Shortage of critical medication threatening lives
By Maria Kandjungu and Hertta-Maria Amutenja
THE Ministry of Health is yet again faced with a dire shortage of critical medication including high blood pressure medication, family planning tablets, asthmatic pumps and tablets.
The ministry is also low on the supply of several forms of antibiotics.
The dire situation is threatening lives of sick Namibians, especially those living with chronic conditions who are forced to go for months without receiving their medication.
The Onandjokwe District Hospital which is one of the major hospitals in the northern part of the country and serves a population of over 200 000 people has been out of the said medication for over a month now and patients are now being told to buy medicine at private pharmacies.
Confidente understands that the problem emanates from the government Central Medical Store in Windhoek which has been experiencing low supplies of medicines since last year.
A family of a 20-year-old patient who is on oxygen support after he was last week admitted at Onandjokwe hospital in a critical condition told Confidente that they were told by the doctors that the antibiotics needed to stabilise his condition were out of stock and that the family had to find the drug required for the doctor to administer.
According to the family, the doctor explained to them that the boy had a chicken pox complication and needed Acyclovir to stabilise him.
At the pharmacy, the family was allegedly informed that the antibiotic in the prescribed quantity would cost them N$14 000.
“I was shocked, and I didn’t have that amount of money but he was in a bad state. He could barely eat or move or speak properly… I had to find money, so I borrowed. I was borrowing from different people because no one will just give you N$14 000 even if your child is on a death bed. First the money was not enough but the pharmacist understood my situation so I paid half the money and the pharmacy gave us half the medicine enough for two days,” the boy’s aunt narrated.
She said that she managed to borrow the rest of the money the following day and took the medicine to the doctor.
“It is shocking that government would expect a person to have such an amount of money to buy medication. I now owe people a lot of money… They [government officials] have their children on medical aid and they do not care about the rest of us or if our children die.”

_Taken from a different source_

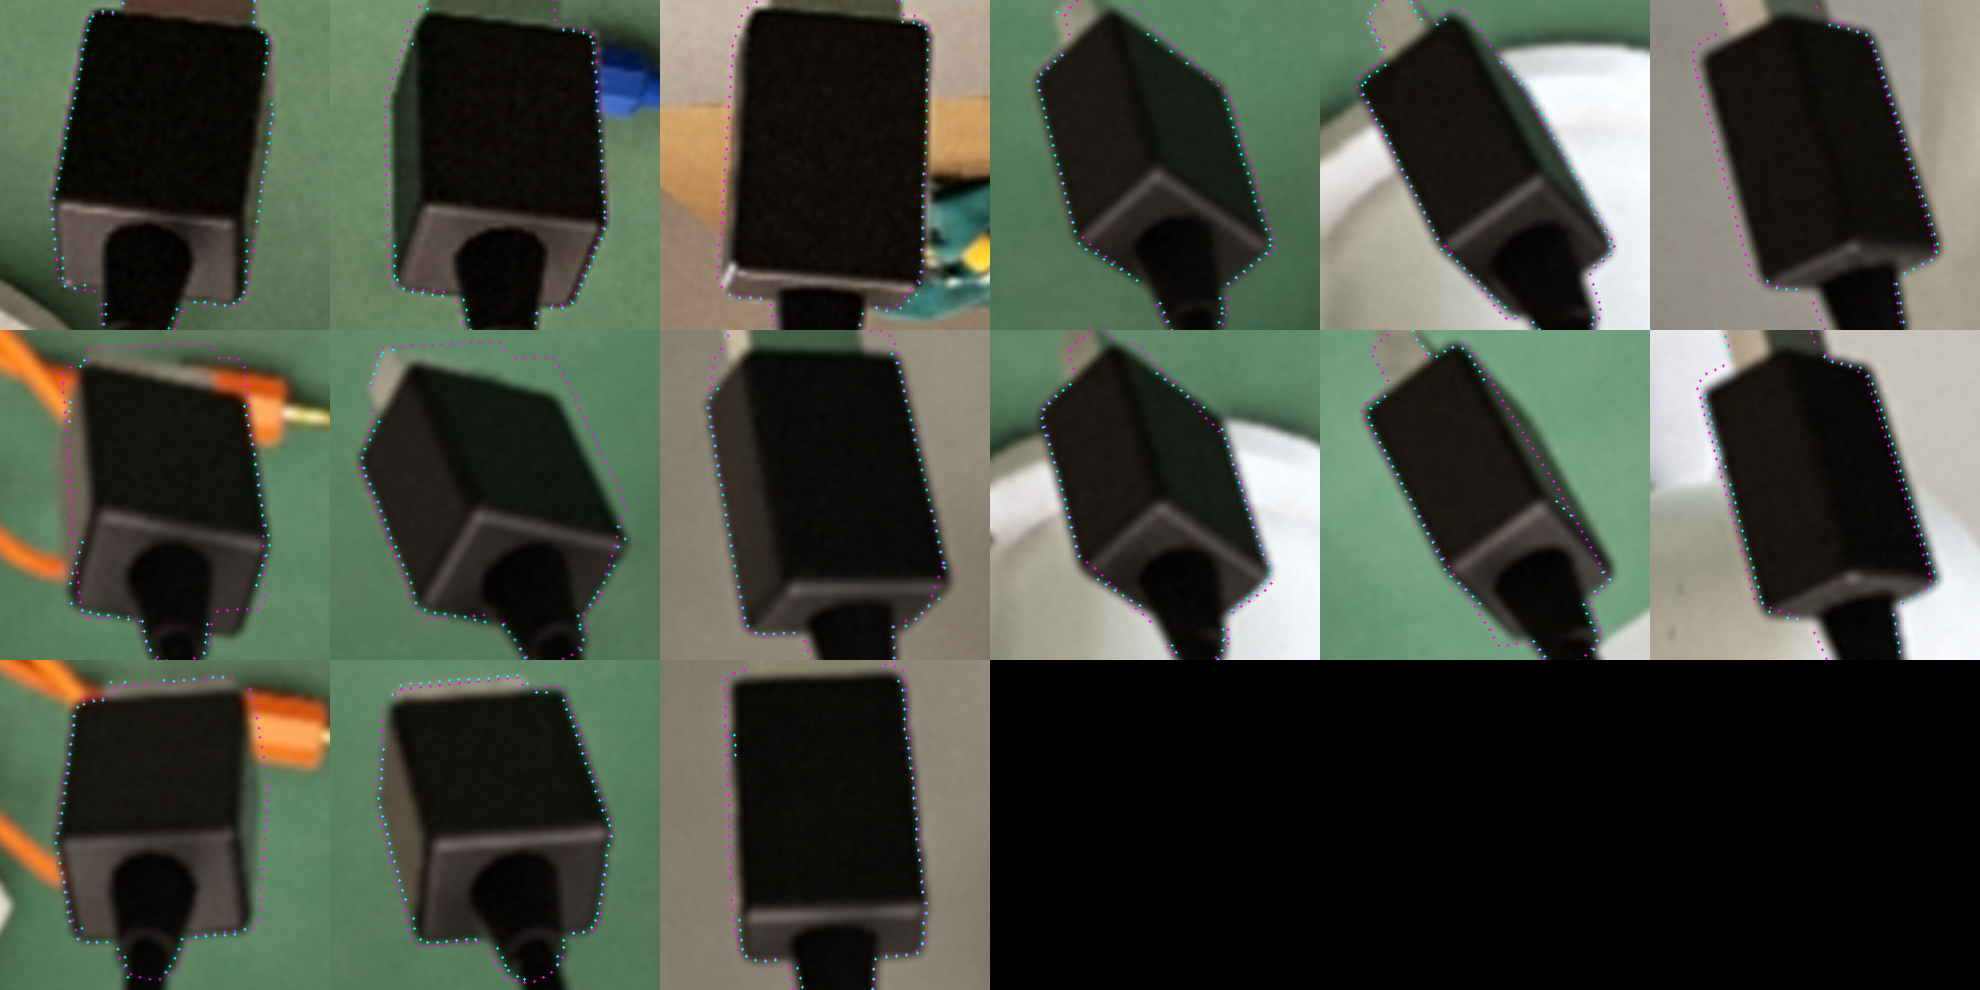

A registered nurse working at the hospital said that it is common for the families of admitted patients to be asked to bring medicine for their loved ones.
“We try to economise and give them the next best medicine to supplement but there are such instances where there is nothing that we can do. We admit the patient because they are critically ill but the medicines are not there … so we inform the family. You find families that cannot afford and we sometimes try to help from our own pockets but it happens to so many people and sometimes even we can’t afford it,” she said.
Maternity ward still a crisis
Confidente was also informed that due to a shortage of incubators in the maternity ward premature babies are sometimes sharing incubators.
“It’s a mess here [at maternity ward]. We try to make it work. For instance about the premature babies, there is really nothing else we can do. They need the incubators and so if it means sharing then they have to share. Every time we bring some of these things up we told there is no money.”
The maternity ward has been experiencing a shortage of beds for a number of years due to delay in construction and completion of a new maternity ward that has been under construction since 2015.
As a result mothers and their newborn babies are sometimes forced to sleep on the cold floors in the ward corridors.
According to the nurse while they try to provide new mothers and their babies with mattresses when all beds are occupied, they also run out of mattresses. This situation has allegedly resulted in new born babies waking up with rashes due to mosquito bites or cockroaches running all over their soft skin during the night.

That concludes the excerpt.